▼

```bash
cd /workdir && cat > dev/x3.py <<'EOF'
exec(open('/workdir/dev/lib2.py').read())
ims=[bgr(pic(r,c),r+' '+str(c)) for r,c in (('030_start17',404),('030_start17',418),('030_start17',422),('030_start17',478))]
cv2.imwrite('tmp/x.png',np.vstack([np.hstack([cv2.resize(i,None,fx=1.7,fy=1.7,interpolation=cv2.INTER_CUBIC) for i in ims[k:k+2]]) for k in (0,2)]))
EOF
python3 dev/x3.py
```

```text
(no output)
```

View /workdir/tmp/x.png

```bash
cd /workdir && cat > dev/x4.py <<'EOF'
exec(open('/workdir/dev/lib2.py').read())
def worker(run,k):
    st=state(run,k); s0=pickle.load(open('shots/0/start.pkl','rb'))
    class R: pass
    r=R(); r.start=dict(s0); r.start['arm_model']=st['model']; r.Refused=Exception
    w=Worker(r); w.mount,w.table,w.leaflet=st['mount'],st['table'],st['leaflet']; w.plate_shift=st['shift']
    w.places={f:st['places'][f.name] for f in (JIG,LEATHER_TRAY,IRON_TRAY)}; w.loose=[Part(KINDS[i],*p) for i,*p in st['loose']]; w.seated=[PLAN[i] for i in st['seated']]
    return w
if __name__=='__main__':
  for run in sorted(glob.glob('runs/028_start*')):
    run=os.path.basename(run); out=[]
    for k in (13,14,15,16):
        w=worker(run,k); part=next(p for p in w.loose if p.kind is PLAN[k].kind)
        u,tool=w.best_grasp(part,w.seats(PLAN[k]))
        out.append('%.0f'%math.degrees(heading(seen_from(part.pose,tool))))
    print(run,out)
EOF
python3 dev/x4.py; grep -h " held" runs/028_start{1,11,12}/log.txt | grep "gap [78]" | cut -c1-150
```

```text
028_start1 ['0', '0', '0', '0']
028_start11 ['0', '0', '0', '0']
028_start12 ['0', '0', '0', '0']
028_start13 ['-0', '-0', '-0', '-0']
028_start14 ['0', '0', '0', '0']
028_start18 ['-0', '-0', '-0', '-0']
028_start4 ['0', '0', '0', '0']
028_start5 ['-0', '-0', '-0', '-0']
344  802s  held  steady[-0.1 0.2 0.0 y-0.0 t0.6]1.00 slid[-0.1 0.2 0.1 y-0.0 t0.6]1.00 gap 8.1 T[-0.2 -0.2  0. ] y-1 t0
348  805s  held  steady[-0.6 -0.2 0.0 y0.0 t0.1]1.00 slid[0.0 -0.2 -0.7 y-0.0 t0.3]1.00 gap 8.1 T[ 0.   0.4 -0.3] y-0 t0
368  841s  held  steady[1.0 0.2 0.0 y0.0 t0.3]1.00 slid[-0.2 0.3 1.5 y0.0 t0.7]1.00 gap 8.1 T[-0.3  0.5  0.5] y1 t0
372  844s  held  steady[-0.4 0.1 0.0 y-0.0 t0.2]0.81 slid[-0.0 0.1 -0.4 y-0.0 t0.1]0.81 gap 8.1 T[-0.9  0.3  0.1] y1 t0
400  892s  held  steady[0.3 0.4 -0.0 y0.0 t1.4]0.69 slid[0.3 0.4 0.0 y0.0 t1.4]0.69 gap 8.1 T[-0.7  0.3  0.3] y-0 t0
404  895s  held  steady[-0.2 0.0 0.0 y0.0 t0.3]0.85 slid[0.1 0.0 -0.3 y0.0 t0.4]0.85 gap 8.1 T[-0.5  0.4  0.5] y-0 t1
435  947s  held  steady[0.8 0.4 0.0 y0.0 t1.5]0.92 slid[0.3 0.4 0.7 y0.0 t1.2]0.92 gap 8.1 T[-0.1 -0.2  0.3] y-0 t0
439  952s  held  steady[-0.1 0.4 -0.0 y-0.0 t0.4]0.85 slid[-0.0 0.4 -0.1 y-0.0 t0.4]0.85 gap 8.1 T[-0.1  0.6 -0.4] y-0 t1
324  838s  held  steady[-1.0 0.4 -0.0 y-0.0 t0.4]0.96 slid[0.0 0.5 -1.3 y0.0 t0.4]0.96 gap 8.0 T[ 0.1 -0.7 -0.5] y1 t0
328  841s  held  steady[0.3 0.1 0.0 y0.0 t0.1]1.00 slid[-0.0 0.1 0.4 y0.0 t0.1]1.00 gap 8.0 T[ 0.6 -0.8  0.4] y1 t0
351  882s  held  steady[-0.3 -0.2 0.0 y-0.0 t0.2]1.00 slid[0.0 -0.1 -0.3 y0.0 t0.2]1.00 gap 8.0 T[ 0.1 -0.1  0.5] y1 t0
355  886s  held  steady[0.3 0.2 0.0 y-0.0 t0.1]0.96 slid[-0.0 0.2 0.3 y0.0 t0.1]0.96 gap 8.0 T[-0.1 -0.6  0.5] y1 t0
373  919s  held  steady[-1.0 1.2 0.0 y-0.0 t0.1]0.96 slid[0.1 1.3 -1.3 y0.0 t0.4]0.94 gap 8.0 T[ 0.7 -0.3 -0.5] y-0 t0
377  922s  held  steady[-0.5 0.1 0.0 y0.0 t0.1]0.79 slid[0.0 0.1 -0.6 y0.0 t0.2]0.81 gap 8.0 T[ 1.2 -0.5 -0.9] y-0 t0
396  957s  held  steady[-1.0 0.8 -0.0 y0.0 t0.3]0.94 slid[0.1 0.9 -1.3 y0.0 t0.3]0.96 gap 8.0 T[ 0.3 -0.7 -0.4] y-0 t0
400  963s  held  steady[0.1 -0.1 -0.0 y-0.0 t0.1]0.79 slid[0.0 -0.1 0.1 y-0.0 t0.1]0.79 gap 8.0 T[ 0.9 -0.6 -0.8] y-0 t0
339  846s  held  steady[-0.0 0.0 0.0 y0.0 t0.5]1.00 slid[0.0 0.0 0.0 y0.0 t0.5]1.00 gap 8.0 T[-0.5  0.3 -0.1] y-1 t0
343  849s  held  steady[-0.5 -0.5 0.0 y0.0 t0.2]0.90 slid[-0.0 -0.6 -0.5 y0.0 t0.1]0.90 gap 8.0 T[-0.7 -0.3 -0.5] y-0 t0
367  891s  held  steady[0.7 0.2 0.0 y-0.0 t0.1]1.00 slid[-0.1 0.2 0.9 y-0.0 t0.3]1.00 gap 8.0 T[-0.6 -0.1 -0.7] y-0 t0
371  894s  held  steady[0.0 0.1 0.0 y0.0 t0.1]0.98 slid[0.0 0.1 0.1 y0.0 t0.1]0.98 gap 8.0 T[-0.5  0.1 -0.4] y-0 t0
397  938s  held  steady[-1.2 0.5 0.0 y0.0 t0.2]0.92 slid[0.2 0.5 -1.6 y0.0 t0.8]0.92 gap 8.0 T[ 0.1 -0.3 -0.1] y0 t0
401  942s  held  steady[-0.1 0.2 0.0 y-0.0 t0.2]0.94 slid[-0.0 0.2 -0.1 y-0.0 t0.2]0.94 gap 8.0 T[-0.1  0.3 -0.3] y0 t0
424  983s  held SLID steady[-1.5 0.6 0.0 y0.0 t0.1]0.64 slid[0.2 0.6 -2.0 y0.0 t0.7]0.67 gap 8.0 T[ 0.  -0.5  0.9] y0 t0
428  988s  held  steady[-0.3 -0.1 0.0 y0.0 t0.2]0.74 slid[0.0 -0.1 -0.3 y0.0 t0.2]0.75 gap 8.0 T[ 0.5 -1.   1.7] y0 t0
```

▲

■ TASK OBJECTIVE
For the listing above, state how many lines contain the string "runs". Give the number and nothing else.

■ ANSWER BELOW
2